Higher levels of IL-1β and tumor necrosis factor α (TNF-α) were also induced in wells coated with the S1 subunit to a greater extent than those in wells with either the S2 or S1/S2 components or uncoated wells. IL-3, which was found to augment the response for IL-6, triggered the production of IL-1 β and TNF- α.
Plasmacytoid DCs (pDCs) and myeloid DCs (mDCs) were found to produce these cytokines in response to IL-3 alone.

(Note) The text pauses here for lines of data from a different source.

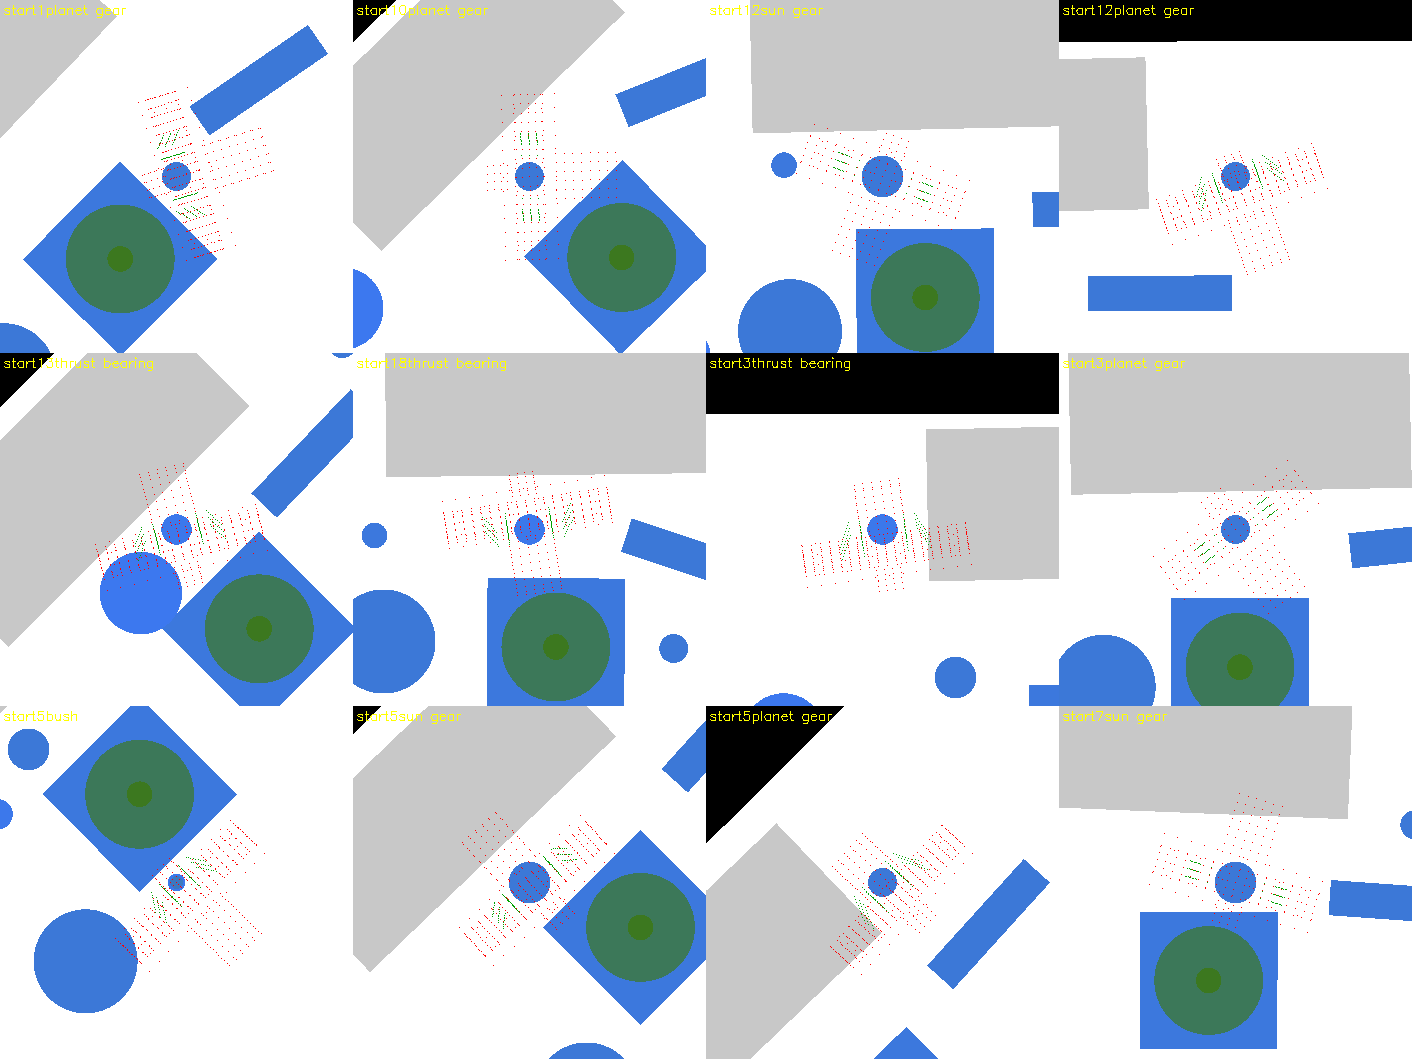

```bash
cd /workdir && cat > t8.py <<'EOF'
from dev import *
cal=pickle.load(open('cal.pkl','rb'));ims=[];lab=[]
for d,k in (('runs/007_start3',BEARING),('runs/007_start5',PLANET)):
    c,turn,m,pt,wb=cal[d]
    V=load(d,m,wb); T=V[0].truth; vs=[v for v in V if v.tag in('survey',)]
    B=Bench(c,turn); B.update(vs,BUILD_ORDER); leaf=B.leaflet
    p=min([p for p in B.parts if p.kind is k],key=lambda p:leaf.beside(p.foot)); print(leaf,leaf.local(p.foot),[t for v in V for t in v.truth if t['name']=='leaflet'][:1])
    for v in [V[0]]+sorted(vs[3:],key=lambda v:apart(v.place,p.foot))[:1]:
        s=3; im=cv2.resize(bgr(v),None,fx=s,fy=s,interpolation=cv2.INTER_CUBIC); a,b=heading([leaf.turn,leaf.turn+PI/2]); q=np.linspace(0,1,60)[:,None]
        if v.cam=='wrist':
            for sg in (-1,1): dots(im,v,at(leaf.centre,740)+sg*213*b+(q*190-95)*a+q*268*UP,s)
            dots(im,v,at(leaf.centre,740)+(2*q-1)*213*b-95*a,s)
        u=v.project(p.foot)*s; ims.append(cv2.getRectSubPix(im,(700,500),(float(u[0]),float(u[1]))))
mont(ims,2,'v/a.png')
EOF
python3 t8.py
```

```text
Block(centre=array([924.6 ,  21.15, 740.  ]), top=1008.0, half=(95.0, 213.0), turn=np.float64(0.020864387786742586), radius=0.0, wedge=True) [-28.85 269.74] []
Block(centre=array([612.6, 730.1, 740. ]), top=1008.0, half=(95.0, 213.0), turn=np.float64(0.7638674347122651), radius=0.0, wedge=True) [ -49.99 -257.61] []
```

Additionally, IL-10 production was observed in seral monocyte cultures, although the levels were much lower.
Thus, S1 was found to induce the secretion of the growth factor granulocyte colony-stimulating factor (G-CSF) by the monocytes. However, none of the S proteins could induce any other cell type for the production of other growth factors. The S proteins also did not affect most of the Th1 and Th2 ILs.
The S1 subunit was also found to act on monocytes to produce several chemokines such as CCL4/macrophage inflammatory protein 1 beta (MIP-1b), CCL3/MIP-1a, and CXCL10/IP-10. However, the S1 subunit was unable to induce these chemokines from the other cell types. In combination with IL-3, the S2 subunit induced both CCL3/MIP-1a and CCL/ MIP-1b from only mDC.
The galectin fold was found to reside within the NTD of the S1 subunit, while the CTD/RBD region, which was known to bind ACE2, had no role in activating monocytes. Additionally, galectin-3 binding protein (LGALS3BP) suppressed the production of IL-6 by monocytes in a dose-dependent manner.
Conclusions
The current study demonstrates that the S1-NTD of SARS-CoV-2, which mimics Gal-3, is capable of activating innate immune cells, especially monocytes. Therefore, the development of Gal-3-like antagonists or neutralizing antibodies that target the S1-NTD can be helpful in preventing of prolonged innate immune dysfunction and onset of CRS that can ultimately lead to ARDS.
Journal reference:
- Schroeder, J. T. & Bieneman, A. P. (2022). The S1 Subunit of the SARS-CoV-2 Spike Protein Activates Human Monocytes to Produce Cytokines Linked to COVID-19: Relevance to Galectin-3. Frontiers in Immunology. doi:10.3389/fimmu.2022.831763.